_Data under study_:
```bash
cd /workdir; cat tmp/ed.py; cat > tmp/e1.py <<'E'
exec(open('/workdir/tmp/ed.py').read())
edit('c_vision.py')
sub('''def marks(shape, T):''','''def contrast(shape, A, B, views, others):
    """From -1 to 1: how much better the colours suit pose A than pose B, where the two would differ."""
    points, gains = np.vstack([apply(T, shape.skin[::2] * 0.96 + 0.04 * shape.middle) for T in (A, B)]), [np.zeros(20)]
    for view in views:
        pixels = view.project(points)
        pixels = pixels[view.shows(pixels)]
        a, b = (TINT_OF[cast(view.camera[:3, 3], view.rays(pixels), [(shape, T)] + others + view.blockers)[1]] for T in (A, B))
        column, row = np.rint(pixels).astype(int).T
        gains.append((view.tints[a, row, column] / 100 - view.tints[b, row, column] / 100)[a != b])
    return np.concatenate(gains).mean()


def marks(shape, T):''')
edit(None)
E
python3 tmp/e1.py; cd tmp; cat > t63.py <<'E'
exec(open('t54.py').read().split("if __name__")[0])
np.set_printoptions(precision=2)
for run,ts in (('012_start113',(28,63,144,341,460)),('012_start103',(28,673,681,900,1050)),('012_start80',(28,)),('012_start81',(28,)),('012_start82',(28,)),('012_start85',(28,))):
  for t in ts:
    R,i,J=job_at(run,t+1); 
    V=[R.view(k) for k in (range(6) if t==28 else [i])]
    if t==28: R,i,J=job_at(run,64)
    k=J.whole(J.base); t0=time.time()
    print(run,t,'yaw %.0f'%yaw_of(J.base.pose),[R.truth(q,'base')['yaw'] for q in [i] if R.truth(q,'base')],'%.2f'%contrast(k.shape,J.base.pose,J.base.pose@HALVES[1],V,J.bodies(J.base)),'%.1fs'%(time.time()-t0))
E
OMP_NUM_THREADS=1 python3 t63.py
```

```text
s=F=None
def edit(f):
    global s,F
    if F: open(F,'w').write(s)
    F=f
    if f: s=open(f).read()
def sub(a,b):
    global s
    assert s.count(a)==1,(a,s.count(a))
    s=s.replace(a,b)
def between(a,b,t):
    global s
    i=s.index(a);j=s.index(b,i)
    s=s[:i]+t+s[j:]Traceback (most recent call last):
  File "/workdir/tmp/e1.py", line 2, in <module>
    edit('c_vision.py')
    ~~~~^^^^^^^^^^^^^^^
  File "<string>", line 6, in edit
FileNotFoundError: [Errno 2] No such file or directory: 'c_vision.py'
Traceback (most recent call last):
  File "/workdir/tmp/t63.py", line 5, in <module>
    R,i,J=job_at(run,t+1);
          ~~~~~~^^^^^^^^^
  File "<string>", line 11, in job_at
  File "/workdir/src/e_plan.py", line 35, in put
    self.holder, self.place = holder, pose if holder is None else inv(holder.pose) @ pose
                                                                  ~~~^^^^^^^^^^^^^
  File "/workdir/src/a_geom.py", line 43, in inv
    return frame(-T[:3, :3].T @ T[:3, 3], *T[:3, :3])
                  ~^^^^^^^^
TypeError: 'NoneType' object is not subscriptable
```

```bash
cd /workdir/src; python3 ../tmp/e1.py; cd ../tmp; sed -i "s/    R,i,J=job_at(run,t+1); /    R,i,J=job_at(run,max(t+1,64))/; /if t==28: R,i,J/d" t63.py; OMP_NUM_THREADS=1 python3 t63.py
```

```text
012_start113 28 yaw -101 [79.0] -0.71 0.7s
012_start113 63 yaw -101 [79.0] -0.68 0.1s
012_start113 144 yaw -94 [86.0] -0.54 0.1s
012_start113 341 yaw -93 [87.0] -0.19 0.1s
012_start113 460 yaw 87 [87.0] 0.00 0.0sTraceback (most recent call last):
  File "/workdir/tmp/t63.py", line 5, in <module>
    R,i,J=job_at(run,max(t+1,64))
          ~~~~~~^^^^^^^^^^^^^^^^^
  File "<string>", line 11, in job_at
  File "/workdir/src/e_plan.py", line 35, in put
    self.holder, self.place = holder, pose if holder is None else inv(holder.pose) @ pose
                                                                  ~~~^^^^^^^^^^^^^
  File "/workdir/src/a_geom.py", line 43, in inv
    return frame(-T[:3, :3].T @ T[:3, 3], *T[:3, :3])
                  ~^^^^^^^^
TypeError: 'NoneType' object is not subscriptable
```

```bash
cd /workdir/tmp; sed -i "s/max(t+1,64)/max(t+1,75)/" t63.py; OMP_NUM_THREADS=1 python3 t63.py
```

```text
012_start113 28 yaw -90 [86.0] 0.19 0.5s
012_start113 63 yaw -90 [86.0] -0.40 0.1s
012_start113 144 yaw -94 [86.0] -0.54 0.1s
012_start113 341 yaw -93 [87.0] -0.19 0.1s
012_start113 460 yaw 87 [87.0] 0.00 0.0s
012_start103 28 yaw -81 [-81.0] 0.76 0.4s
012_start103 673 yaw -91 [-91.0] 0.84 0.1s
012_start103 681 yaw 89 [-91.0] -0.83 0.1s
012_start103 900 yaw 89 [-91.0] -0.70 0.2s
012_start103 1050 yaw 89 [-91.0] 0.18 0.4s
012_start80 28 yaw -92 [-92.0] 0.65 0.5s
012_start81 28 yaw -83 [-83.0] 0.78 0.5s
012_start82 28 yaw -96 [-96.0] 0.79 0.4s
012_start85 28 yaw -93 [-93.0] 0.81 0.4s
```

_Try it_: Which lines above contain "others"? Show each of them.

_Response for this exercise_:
sub('''def marks(shape, T):''','''def contrast(shape, A, B, views, others):
        a, b = (TINT_OF[cast(view.camera[:3, 3], view.rays(pixels), [(shape, T)] + others + view.blockers)[1]] for T in (A, B))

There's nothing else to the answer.